Prosecutor Chris White did not share notes with Green's defense attorney.  Yeah, that's the same Chris White who was involved in the wrongful convictions of Juan Ramos, Wilton Dedge and William Dillon. The notes indicated that responding officers believed Hallock was responsible for the shooting and that no kidnapping or shootout had taken place.

This was a racial hoax. "The black guy did it."

There was no justice when White failed to disclose the notes. There was no justice when a highly suggestive photo lineup was used. There was no justice when a man was convicted without fingerprint or DNA evidence.
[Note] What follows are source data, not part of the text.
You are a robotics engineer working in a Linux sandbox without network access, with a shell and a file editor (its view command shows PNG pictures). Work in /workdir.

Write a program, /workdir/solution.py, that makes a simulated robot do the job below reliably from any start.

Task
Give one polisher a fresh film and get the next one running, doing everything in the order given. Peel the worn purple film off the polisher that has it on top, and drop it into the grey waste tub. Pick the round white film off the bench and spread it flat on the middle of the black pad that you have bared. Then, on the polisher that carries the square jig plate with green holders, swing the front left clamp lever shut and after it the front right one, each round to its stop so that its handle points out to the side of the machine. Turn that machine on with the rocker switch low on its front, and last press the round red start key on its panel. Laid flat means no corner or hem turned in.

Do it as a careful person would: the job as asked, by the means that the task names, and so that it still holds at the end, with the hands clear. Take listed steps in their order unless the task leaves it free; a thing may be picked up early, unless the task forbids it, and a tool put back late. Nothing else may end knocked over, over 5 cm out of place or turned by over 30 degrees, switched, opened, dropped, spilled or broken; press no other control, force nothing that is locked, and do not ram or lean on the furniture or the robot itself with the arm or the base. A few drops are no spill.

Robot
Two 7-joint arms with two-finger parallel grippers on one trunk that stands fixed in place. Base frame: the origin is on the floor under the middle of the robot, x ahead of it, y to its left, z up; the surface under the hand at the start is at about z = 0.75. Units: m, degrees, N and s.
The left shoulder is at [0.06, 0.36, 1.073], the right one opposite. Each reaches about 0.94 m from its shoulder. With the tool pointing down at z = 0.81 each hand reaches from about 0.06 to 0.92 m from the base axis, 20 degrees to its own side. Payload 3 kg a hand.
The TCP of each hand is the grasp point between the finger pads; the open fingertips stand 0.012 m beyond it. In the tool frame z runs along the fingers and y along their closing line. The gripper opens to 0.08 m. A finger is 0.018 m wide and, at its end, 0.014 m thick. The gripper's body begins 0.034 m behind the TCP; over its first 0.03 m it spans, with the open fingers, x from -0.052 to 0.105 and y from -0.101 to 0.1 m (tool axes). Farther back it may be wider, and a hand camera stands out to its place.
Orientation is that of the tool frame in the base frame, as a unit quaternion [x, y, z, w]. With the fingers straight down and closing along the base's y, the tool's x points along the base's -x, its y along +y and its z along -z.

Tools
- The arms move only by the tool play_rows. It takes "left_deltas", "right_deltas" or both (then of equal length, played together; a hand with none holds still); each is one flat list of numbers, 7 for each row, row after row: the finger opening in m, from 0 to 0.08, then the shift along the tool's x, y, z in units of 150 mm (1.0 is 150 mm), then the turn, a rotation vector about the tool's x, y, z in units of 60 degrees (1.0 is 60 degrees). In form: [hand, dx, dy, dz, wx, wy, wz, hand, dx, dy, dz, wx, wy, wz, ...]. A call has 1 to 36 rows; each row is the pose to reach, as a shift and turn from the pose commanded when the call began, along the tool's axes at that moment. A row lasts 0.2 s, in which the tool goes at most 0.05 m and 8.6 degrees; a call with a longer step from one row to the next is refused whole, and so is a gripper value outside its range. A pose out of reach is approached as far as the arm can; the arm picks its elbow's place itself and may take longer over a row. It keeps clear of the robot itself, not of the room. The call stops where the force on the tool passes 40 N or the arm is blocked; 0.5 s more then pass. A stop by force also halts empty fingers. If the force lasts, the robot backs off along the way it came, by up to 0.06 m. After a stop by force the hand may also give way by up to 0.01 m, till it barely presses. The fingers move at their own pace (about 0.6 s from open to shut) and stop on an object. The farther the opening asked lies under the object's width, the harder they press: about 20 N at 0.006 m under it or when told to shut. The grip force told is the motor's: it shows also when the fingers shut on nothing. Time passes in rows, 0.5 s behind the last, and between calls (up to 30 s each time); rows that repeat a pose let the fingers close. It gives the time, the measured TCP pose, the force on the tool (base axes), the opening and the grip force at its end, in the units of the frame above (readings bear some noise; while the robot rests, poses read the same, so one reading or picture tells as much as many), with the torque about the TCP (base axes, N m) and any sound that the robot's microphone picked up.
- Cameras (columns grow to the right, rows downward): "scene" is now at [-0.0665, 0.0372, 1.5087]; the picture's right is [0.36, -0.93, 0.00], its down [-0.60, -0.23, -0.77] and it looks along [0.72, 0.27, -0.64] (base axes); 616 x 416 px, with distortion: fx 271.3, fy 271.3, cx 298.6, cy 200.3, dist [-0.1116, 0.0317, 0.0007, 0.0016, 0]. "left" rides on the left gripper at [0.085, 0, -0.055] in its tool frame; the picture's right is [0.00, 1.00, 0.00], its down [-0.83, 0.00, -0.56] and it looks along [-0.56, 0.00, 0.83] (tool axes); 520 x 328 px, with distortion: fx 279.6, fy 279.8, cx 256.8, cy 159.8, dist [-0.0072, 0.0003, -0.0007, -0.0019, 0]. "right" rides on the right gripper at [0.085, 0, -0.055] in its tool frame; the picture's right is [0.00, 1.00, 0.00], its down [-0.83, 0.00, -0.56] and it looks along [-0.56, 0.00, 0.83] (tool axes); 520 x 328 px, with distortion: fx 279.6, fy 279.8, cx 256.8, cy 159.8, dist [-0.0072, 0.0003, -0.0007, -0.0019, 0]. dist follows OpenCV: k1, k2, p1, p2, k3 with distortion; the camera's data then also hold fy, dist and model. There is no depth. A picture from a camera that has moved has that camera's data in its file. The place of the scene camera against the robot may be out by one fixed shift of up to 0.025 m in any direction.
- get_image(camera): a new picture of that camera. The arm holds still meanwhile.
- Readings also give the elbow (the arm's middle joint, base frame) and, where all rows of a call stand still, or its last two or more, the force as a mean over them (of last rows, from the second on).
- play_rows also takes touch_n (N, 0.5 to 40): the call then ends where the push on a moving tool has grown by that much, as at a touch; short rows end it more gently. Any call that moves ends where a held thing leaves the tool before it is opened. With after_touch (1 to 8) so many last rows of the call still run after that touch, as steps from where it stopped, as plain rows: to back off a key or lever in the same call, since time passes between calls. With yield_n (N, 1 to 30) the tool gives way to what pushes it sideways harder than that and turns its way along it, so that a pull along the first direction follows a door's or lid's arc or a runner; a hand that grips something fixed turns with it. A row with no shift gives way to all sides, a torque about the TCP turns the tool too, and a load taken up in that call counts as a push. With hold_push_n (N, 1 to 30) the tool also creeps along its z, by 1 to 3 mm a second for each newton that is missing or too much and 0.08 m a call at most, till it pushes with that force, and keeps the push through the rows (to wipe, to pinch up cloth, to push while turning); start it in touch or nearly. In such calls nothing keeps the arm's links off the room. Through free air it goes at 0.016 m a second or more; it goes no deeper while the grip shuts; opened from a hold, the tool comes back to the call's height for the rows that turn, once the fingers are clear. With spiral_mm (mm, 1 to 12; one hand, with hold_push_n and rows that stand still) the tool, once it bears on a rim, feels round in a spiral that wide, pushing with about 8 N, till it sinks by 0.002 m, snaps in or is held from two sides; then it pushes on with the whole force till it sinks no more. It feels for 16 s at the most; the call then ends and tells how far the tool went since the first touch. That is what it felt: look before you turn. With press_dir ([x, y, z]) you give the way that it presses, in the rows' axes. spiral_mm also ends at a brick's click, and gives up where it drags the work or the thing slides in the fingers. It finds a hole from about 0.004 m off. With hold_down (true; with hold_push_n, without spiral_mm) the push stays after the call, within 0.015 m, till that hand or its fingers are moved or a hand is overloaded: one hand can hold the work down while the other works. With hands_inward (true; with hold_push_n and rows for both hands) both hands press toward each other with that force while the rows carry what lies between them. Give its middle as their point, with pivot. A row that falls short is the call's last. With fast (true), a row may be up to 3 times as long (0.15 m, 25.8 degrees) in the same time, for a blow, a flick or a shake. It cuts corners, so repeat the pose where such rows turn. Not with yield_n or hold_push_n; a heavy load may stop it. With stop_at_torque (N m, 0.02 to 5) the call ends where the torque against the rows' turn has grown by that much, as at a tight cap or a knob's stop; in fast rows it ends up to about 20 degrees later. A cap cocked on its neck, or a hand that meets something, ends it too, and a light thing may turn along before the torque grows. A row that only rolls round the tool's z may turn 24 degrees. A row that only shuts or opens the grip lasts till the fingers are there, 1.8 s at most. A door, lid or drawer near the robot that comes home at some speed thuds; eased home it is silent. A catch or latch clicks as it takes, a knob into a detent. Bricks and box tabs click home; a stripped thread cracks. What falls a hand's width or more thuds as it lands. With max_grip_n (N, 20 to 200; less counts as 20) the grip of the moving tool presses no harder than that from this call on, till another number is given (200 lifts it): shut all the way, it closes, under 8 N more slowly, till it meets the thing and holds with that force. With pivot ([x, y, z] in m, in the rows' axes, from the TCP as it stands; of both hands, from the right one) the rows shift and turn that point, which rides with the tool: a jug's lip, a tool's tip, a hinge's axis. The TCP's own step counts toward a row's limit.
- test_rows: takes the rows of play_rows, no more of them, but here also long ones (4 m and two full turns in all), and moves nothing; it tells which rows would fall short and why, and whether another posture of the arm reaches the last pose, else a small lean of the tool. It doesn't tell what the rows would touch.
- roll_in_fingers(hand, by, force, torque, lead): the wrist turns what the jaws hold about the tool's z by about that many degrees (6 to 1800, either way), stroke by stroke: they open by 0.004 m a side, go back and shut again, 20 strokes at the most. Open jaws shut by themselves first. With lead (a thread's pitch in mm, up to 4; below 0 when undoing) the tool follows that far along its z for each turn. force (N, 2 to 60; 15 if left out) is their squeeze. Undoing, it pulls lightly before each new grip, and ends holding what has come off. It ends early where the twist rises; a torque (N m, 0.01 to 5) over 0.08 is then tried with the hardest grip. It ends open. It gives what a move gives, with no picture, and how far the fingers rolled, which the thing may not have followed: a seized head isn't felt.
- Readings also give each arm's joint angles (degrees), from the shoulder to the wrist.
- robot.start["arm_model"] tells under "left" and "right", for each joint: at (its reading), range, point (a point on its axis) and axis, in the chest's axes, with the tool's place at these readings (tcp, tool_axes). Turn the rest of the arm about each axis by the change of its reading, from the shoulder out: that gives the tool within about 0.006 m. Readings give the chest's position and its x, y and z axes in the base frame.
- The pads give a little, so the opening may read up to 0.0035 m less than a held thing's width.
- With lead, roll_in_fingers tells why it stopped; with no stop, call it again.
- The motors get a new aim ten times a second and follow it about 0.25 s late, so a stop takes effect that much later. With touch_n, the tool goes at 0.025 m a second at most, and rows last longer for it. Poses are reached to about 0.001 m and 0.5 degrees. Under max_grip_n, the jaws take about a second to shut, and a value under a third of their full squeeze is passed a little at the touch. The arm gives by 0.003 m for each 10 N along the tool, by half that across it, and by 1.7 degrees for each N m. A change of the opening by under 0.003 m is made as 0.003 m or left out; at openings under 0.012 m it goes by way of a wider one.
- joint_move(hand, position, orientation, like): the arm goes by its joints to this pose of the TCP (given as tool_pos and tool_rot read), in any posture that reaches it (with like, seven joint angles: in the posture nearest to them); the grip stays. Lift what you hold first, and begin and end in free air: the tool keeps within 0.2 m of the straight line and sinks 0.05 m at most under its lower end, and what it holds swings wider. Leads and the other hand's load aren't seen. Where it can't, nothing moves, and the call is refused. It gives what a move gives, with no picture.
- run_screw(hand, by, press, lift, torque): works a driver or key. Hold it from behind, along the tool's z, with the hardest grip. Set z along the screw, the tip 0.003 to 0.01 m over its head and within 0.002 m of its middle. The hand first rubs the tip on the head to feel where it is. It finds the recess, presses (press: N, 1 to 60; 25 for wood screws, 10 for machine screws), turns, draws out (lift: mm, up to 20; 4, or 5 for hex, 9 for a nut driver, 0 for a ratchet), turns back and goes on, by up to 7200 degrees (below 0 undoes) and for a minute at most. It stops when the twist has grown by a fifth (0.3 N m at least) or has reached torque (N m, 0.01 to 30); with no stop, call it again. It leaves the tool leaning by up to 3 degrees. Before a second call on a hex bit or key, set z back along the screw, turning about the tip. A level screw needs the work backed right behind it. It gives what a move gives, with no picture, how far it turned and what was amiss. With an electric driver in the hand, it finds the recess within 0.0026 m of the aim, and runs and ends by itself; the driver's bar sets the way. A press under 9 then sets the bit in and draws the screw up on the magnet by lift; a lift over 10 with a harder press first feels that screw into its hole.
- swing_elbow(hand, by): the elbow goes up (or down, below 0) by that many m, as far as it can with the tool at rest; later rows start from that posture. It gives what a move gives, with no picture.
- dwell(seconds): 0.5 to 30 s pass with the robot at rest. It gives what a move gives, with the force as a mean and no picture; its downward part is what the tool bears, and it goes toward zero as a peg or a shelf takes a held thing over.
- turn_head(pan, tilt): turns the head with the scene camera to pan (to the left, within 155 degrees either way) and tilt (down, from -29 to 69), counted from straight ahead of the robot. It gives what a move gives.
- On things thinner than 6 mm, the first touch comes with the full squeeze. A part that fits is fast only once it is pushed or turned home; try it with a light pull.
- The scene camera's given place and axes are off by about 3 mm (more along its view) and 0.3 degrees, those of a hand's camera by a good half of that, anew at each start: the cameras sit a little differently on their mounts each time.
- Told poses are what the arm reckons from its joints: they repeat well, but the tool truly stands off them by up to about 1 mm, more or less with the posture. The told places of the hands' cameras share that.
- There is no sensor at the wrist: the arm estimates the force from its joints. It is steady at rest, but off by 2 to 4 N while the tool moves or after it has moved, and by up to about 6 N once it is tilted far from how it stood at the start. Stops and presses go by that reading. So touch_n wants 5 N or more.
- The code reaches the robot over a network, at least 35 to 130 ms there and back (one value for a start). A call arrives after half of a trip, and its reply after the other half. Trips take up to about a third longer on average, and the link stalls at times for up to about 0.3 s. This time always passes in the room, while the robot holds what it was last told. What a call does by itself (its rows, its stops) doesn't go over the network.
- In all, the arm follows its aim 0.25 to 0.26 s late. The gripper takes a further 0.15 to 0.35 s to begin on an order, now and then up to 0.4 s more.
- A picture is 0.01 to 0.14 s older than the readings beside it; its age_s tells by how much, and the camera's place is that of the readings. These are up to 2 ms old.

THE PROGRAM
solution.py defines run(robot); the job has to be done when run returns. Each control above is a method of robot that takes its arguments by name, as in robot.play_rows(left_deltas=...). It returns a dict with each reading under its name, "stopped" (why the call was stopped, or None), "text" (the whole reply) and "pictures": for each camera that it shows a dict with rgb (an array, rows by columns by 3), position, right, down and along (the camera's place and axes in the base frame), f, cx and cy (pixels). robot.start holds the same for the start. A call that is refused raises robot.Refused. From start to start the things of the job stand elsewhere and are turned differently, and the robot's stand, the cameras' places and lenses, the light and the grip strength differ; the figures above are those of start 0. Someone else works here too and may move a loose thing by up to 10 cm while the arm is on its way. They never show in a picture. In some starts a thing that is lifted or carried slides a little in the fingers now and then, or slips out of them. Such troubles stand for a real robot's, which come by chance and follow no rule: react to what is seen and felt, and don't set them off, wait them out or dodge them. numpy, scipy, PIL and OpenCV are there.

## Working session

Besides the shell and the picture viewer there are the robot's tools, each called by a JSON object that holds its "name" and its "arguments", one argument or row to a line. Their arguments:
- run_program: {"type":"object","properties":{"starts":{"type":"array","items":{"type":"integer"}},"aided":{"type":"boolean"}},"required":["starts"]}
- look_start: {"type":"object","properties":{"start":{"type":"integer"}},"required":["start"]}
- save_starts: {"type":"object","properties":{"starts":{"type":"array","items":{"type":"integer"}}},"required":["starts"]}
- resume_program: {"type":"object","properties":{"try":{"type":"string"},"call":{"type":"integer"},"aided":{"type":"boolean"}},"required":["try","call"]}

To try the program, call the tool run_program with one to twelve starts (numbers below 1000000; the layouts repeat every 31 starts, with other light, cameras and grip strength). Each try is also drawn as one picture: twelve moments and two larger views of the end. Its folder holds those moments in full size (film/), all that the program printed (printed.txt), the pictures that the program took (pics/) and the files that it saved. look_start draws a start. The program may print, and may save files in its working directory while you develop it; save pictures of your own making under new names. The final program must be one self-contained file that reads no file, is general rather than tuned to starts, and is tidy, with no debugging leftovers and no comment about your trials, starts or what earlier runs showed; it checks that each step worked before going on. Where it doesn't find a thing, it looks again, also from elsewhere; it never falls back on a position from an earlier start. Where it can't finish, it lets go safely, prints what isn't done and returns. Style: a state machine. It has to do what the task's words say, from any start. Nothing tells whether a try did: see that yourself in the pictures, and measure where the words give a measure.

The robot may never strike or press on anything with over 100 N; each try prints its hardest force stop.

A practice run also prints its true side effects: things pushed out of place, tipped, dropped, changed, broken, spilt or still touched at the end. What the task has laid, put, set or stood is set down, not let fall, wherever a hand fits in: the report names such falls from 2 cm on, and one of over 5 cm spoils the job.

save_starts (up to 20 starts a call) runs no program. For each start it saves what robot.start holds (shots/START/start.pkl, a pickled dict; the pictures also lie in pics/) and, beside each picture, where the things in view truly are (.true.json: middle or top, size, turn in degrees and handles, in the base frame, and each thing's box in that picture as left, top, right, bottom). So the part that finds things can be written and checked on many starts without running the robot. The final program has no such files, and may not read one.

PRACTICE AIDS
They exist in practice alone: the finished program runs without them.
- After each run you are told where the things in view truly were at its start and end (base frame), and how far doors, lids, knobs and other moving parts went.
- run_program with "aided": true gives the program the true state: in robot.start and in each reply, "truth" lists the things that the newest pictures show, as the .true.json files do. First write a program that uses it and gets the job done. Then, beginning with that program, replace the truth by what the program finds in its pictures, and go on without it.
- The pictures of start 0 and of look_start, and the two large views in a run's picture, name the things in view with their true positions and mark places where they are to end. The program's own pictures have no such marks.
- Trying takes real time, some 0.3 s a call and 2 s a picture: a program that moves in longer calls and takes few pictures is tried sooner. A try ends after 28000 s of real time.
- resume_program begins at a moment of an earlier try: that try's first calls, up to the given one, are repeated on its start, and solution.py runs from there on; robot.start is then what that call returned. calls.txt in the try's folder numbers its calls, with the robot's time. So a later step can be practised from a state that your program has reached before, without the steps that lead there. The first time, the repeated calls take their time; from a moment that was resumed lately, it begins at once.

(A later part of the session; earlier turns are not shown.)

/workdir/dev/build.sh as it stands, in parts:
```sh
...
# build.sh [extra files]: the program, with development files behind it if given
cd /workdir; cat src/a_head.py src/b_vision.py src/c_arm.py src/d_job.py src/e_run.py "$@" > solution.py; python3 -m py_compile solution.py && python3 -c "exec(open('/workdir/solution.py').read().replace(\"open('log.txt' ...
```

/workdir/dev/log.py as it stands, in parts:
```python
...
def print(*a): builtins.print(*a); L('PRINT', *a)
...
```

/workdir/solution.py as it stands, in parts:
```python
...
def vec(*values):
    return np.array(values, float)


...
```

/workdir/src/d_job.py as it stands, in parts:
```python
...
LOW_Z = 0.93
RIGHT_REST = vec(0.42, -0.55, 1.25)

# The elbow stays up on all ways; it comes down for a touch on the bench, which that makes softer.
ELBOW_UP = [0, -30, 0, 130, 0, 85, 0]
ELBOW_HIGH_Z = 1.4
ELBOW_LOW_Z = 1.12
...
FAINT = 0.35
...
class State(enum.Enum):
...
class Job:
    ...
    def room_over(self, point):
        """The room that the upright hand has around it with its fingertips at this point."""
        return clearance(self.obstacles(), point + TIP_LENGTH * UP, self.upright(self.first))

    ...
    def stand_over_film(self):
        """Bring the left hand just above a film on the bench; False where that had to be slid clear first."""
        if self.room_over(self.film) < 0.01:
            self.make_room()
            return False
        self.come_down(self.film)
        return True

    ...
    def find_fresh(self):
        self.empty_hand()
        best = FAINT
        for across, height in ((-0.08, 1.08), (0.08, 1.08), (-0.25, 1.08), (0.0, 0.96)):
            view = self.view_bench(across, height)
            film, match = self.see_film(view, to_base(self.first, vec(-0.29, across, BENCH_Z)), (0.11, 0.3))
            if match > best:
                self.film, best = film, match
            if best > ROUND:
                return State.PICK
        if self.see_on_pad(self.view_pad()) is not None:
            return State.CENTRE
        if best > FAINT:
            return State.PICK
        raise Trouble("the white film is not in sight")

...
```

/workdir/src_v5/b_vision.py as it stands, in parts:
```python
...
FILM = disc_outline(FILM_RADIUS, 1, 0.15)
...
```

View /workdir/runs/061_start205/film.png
Green's sentence was later vacated and he was sentenced to life in prison.

There was no justice when the only bullet casings at the scene belonged to Flynn's gun despite a supposed shootout.

The list of injustices in the case goes on.

And still, Crosley Green smiles, keeps the faith and lives every moment he can with joy in his heart.

"The only that bothers me is to see my family hurting. That's the only thing that gets to me. When they hurt, I hurt. Other than that, I'm good," he said. "I tell them, 'look at me and thrive off of me. I've been through more. Thrive off of me.' If I'm handling this with no problem then that's the way I want them to handle it."

Maybe he's right. Maybe justice will win out. Maybe we need faith like his. Maybe the highest court in the land will correct this terrible injustice.